Dolph cursed for about thirty seconds straight. Then he said, “She was just getting good at handling MF’s tantrums.”
“Yup.”
“They want a feud, don’t they?”
“He was aiming for me.”
“Sure?”
“Pretty sure.”
“The only surprising part is I’m surprised. That faggot asswipe. If he wanted you he should’ve drawn down on you in the parking lot. I thought he was going to let it go.”
“He’s not a sniper. You see anyone up top of their ships?”
“Couple of maintenance guys.”
“Anything else?”
“They’re selling shit out of the back of their ships. Bootleg skins. Body-mod packages. They’ve even got a surgeon doing implants. Line’s out to here.”
“Let’s do a recce.”
We dropped our backpacks under a tree and flowed through the last few meters of the woods. Crouched flat, we parted the vines with our noses, a millimeter at a time.
I froze.
I was looking at the legs of a Sunderer drang.

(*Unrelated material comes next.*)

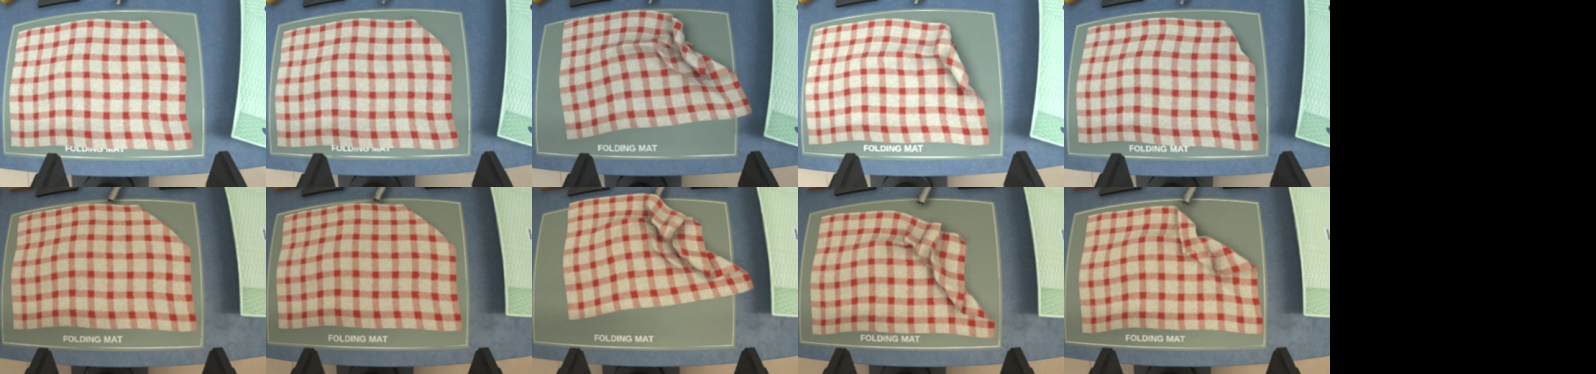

The junior soldier, identifiable as such by his black gaiters, stood with his back to us, casually holding one of those fancy-schmancy assault rifles with all the gewgaws. He was watching the crowd of people—refugees, shoppers, alien tourists—around the Sunderers’ impromptu ship boot sale. The intricately graffitied ship itself, as high as two houses and resting on a pair of auxiliary engines like duck feet, blocked the wind from several large screens, on which the Sunderers were showing off their digital wares. A line of people waited outside a grimy tent. I didn’t see Zane.
I did see the “maintenance guys” on top of the ship. They were tending to the ship’s .50 cal turret.
No freaking wonder that round had taken Kimmie’s head off. Our “sniper” had been the Sunderers’ .50 cal gunner.
The good news was they couldn’t lower the elevation of that thing far enough to shoot up their own pad, even if they wanted to. It was for area clearance. The Sunderers do a lot of that.
Dolph and I retired into the woods again.
His jackal’s big rabbit-like ears twitched. His lips curled back in a snarl. “Beast mode,” he whispered. It was a statement of intention, not a question. I still could have said no.
But the memory of Kimmie’s death overrode my misgivings. The very sight of these rapacious scumbags had revived the fury I felt when we met Zane. “Beast mode,” I confirmed. My heart was already starting to thud in anticipation.
We split up.
Dolph went west around the pad, to the other side of the ship.
I went back to the drang’s location and crouched directly behind him.
I gave Dolph a count of twenty to get into position.
Then I gathered myself and leapt out of the vines, pouncing onto the drang’s back.